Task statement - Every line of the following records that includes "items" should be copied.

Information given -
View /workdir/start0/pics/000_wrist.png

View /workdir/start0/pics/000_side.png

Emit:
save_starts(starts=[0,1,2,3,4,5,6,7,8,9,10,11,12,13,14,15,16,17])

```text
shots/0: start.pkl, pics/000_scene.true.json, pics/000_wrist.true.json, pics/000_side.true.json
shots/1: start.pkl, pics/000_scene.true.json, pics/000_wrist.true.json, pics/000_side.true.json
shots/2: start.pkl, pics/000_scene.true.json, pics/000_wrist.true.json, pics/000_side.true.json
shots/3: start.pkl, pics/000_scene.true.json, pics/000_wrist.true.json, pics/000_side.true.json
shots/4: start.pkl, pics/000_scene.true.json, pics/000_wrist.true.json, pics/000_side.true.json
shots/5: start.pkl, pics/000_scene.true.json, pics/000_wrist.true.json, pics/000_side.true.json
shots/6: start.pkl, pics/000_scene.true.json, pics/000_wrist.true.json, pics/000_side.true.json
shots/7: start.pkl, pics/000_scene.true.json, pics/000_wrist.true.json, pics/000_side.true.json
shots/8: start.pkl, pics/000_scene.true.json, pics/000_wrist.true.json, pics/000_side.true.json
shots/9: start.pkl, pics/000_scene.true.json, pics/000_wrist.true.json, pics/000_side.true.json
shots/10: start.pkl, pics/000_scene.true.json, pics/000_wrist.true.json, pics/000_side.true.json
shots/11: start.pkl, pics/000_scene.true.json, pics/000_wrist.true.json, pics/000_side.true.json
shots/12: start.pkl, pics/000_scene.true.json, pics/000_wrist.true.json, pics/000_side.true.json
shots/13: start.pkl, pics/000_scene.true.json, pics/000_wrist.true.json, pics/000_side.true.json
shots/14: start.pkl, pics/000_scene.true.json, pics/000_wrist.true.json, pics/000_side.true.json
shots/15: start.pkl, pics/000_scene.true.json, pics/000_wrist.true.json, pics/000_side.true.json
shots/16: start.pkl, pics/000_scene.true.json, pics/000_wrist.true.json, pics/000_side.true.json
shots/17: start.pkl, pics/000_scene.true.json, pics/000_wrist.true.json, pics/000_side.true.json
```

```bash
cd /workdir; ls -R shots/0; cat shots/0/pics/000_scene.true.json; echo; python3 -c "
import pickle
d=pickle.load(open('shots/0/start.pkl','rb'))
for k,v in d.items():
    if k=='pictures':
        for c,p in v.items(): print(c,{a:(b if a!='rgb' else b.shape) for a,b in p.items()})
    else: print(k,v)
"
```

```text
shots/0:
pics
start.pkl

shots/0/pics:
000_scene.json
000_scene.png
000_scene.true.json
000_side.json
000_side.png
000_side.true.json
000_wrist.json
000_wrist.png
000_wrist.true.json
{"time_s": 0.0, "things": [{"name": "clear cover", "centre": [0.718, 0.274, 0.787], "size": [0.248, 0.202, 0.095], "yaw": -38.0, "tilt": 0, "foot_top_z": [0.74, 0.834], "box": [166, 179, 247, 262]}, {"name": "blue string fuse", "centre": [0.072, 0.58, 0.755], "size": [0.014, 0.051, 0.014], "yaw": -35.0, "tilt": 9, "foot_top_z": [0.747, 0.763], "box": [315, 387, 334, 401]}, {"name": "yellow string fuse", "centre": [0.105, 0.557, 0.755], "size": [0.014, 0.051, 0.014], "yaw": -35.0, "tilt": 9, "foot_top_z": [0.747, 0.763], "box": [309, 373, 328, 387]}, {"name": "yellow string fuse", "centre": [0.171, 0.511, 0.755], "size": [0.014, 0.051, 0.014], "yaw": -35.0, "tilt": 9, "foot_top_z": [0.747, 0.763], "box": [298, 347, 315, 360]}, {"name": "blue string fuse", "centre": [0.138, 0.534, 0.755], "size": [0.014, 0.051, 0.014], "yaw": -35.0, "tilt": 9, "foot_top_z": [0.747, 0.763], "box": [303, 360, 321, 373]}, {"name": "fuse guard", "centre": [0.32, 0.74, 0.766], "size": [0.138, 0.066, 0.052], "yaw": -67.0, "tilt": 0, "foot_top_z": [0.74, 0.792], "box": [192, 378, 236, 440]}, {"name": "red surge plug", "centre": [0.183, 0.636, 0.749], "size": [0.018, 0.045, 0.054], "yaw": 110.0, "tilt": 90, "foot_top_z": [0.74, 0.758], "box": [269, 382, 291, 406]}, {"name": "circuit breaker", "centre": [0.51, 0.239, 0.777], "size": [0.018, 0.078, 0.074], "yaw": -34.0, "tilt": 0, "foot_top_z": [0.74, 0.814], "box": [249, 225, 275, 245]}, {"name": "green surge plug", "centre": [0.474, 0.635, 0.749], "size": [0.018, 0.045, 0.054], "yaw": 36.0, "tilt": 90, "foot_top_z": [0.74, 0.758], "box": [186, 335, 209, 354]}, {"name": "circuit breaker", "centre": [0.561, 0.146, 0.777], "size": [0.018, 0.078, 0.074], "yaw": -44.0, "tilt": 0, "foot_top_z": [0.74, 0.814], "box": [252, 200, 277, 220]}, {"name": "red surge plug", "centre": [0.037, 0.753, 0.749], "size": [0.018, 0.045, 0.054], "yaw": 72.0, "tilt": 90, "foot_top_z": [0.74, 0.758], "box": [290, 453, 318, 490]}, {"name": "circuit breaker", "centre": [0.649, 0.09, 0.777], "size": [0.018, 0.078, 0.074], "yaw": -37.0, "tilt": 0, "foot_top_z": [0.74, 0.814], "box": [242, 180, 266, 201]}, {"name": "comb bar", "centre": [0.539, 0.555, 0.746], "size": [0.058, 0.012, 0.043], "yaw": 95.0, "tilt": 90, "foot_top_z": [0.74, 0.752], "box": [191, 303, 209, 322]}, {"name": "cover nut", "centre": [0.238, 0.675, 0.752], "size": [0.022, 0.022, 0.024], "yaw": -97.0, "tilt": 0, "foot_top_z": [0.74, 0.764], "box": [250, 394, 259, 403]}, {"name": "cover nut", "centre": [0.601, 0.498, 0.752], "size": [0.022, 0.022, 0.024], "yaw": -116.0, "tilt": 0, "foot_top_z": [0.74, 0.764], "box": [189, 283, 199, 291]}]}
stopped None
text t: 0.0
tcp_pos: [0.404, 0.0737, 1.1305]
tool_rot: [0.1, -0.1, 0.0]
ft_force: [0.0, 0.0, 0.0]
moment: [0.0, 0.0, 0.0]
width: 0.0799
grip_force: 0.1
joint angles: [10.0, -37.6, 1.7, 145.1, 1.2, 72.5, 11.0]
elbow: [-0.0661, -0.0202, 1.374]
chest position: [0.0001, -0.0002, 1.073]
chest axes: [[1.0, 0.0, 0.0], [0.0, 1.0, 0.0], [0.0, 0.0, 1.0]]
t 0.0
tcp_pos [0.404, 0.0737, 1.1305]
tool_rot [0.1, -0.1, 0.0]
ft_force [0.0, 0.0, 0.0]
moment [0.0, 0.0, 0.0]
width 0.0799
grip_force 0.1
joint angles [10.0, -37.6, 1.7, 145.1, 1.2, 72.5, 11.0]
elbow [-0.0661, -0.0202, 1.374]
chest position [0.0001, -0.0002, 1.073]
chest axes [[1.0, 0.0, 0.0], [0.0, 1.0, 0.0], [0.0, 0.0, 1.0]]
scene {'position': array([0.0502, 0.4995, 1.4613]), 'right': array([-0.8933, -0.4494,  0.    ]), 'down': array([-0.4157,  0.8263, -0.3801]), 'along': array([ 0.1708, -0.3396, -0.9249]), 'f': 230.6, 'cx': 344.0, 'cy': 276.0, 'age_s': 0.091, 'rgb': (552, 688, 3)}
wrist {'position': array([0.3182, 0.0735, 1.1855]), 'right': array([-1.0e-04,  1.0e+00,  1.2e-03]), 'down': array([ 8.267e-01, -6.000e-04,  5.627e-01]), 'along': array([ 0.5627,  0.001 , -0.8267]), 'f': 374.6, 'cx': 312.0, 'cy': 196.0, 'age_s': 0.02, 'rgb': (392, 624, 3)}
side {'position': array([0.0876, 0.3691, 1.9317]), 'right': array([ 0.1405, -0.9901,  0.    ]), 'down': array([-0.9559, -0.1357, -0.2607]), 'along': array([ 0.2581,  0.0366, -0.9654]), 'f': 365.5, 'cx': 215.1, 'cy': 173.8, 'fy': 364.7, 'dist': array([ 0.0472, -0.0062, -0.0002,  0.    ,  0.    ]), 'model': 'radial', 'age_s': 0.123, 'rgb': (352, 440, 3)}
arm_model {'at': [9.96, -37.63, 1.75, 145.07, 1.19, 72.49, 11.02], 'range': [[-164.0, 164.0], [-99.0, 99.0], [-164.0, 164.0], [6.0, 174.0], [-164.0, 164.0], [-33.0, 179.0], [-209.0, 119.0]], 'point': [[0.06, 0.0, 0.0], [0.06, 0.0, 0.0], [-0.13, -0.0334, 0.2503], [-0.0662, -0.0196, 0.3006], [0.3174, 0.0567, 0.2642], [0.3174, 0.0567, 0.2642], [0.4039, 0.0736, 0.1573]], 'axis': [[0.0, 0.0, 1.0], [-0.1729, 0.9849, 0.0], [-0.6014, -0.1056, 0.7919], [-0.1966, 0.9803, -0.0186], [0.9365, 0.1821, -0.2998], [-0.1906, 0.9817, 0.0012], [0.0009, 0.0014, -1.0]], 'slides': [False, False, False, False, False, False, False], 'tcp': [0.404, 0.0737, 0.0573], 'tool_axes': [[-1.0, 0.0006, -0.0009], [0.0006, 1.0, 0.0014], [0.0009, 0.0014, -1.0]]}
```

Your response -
for k,v in d.items():
        for c,p in v.items(): print(c,{a:(b if a!='rgb' else b.shape) for a,b in p.items()})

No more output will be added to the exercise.